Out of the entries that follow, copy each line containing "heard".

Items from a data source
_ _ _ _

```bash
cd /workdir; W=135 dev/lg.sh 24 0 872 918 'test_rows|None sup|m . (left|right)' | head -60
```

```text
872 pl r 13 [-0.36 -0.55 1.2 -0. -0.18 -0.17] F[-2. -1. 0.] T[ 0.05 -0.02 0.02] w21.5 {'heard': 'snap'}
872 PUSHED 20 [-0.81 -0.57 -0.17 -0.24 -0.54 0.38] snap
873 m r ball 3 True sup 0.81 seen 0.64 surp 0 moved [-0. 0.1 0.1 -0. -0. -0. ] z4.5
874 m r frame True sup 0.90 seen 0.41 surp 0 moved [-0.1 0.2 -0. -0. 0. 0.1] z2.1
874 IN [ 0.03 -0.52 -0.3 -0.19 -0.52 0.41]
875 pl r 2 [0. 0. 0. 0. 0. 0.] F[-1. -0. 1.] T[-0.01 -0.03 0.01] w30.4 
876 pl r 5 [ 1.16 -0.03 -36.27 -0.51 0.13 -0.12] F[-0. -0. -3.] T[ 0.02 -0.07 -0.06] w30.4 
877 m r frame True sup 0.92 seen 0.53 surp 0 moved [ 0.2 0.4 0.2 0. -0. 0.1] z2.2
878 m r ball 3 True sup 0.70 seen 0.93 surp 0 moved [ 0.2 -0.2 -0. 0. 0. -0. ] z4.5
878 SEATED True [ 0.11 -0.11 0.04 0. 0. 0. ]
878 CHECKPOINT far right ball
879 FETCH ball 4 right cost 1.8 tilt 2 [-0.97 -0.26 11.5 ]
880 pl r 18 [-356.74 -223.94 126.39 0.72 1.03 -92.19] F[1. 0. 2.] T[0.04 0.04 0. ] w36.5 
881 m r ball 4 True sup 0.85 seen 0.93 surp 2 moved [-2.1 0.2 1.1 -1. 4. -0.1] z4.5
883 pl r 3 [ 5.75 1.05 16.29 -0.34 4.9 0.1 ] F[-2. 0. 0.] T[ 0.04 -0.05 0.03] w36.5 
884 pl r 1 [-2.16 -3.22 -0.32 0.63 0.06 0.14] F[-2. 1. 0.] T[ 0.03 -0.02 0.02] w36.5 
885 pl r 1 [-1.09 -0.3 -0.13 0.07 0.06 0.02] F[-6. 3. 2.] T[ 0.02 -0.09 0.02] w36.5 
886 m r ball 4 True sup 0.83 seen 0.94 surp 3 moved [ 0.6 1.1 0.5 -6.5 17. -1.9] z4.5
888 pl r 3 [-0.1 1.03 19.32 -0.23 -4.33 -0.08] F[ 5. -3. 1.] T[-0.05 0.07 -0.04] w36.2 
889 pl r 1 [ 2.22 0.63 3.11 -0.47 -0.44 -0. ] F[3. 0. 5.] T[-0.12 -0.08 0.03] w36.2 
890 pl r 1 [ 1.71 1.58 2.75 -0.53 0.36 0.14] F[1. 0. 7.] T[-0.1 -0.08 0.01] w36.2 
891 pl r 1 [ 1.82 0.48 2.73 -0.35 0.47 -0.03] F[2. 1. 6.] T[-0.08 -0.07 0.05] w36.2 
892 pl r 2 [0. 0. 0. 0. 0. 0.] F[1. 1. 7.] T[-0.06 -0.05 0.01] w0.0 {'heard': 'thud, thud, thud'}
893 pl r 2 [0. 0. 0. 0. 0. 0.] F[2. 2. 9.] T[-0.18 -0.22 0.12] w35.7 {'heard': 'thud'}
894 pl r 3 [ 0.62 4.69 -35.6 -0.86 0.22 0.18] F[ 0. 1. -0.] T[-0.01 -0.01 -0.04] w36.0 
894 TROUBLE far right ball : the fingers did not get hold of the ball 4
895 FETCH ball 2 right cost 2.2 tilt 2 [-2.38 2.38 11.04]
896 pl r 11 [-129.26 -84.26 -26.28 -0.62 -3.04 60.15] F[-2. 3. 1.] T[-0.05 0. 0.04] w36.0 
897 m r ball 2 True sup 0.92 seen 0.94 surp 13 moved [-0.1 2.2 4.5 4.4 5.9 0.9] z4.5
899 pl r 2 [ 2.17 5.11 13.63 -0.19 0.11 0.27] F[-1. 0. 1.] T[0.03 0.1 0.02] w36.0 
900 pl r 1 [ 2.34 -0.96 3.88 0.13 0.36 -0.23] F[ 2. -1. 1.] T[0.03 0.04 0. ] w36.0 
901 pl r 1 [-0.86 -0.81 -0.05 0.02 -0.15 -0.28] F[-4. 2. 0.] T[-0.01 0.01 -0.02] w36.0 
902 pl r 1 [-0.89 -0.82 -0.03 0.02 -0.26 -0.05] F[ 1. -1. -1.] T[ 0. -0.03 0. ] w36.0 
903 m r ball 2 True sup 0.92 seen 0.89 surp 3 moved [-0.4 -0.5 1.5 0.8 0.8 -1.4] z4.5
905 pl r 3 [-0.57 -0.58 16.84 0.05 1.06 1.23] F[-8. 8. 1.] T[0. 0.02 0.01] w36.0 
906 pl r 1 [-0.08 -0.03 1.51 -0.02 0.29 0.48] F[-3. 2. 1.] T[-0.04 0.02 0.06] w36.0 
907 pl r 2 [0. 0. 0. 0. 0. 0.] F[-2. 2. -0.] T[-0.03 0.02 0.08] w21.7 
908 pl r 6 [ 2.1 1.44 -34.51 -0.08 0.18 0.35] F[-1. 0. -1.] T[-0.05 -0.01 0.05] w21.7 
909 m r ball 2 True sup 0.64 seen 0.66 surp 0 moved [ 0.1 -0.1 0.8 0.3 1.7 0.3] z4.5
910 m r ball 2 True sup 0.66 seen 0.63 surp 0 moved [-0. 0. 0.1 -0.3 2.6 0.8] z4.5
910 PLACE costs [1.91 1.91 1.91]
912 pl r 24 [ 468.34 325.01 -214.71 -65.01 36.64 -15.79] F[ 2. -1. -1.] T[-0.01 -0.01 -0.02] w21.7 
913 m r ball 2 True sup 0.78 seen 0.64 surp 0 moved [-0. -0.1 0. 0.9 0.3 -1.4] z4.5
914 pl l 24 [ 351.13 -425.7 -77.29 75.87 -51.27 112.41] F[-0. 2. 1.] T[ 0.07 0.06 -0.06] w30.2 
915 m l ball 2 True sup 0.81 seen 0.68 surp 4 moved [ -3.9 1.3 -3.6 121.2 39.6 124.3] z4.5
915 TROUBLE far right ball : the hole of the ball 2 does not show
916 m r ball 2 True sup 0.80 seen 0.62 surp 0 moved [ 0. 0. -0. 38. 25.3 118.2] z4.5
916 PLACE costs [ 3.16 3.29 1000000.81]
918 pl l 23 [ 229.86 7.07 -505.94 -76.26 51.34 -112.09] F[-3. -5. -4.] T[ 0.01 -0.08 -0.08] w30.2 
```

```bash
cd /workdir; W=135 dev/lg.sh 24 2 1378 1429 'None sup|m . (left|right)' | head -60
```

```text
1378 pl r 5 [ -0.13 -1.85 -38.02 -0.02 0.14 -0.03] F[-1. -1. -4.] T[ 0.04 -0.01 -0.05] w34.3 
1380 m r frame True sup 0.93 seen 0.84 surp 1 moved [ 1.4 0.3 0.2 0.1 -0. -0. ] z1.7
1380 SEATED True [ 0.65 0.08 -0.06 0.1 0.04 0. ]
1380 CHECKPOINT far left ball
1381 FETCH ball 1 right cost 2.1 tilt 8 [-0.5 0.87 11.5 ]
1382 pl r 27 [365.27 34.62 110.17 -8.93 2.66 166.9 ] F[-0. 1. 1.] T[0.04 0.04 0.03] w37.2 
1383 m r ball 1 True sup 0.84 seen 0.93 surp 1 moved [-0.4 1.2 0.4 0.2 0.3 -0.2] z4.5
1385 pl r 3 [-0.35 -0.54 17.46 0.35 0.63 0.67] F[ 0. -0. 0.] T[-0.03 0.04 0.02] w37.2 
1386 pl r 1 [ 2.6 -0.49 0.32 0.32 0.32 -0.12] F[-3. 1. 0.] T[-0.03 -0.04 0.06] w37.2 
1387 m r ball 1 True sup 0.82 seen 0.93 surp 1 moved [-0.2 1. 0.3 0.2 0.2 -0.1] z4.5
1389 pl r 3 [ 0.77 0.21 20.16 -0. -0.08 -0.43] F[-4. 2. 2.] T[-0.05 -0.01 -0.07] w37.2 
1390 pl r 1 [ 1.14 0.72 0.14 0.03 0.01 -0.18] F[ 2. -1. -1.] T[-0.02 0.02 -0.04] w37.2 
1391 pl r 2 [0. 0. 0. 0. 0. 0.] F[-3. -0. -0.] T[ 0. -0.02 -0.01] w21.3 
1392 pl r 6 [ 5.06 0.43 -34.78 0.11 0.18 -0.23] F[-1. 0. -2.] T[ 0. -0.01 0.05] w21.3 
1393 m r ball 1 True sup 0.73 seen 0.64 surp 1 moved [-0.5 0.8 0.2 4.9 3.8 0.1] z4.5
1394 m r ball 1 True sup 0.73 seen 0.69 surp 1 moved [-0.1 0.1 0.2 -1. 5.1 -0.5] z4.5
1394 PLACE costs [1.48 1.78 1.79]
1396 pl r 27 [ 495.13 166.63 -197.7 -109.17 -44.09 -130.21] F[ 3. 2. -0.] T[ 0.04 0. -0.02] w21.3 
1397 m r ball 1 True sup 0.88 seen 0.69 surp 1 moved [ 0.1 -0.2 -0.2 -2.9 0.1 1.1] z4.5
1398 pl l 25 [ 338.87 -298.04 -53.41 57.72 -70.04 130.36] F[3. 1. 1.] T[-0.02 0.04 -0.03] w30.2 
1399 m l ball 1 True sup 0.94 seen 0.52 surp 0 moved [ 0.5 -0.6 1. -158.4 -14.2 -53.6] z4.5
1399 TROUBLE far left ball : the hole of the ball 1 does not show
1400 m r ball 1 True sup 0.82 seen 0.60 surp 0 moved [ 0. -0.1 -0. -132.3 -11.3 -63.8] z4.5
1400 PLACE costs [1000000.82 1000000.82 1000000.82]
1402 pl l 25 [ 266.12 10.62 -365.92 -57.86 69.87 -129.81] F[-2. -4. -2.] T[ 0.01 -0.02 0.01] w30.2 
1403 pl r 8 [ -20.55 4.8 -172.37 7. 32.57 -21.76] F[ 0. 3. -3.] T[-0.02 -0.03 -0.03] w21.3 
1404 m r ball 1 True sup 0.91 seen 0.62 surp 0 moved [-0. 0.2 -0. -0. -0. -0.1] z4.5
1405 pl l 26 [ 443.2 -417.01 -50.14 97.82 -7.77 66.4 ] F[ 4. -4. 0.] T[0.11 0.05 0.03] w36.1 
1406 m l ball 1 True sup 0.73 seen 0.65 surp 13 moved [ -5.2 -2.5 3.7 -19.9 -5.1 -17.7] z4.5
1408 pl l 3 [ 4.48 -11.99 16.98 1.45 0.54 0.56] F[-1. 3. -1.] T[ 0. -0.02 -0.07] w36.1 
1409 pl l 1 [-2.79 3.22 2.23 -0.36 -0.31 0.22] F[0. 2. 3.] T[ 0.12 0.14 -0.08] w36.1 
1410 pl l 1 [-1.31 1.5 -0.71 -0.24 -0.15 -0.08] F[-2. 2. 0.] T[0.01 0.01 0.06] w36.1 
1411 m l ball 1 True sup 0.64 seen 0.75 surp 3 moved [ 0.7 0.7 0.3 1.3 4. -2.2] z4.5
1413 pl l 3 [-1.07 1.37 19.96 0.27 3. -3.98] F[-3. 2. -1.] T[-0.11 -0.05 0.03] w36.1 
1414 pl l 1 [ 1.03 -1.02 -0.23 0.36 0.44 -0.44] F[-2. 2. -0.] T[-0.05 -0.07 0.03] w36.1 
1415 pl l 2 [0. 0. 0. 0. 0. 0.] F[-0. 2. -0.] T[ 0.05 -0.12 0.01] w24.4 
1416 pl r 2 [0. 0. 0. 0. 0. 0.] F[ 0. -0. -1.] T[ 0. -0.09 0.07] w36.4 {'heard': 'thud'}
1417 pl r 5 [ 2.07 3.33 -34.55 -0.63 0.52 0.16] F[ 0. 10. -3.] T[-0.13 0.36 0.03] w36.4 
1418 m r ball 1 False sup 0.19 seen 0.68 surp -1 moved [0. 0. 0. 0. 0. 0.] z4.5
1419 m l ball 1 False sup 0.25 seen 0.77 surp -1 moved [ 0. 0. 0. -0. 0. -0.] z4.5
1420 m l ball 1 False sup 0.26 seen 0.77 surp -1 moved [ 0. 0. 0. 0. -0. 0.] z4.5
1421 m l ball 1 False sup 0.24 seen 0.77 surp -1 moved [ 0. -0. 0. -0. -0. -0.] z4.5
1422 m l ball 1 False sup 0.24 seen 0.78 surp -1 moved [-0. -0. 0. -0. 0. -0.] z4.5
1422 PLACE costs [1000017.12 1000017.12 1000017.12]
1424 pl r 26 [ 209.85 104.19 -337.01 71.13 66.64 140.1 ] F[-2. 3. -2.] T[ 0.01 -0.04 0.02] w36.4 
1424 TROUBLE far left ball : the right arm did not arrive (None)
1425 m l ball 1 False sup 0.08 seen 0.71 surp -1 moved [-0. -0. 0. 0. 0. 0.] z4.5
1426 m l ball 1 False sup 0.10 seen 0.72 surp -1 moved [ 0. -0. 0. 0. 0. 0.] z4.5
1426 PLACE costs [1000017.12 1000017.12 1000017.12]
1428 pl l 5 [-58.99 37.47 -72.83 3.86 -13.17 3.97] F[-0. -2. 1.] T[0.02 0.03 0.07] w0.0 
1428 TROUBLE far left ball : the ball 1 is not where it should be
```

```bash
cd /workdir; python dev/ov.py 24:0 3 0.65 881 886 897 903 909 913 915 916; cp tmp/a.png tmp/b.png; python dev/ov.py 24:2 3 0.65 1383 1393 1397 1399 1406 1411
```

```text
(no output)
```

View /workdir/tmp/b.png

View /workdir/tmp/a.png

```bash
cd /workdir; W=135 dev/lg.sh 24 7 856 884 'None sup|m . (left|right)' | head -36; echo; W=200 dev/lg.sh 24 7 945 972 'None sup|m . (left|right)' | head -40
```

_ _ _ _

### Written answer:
872 pl r 13 [-0.36 -0.55 1.2 -0. -0.18 -0.17] F[-2. -1. 0.] T[ 0.05 -0.02 0.02] w21.5 {'heard': 'snap'}
892 pl r 2 [0. 0. 0. 0. 0. 0.] F[1. 1. 7.] T[-0.06 -0.05 0.01] w0.0 {'heard': 'thud, thud, thud'}
893 pl r 2 [0. 0. 0. 0. 0. 0.] F[2. 2. 9.] T[-0.18 -0.22 0.12] w35.7 {'heard': 'thud'}
1416 pl r 2 [0. 0. 0. 0. 0. 0.] F[ 0. -0. -1.] T[ 0. -0.09 0.07] w36.4 {'heard': 'thud'}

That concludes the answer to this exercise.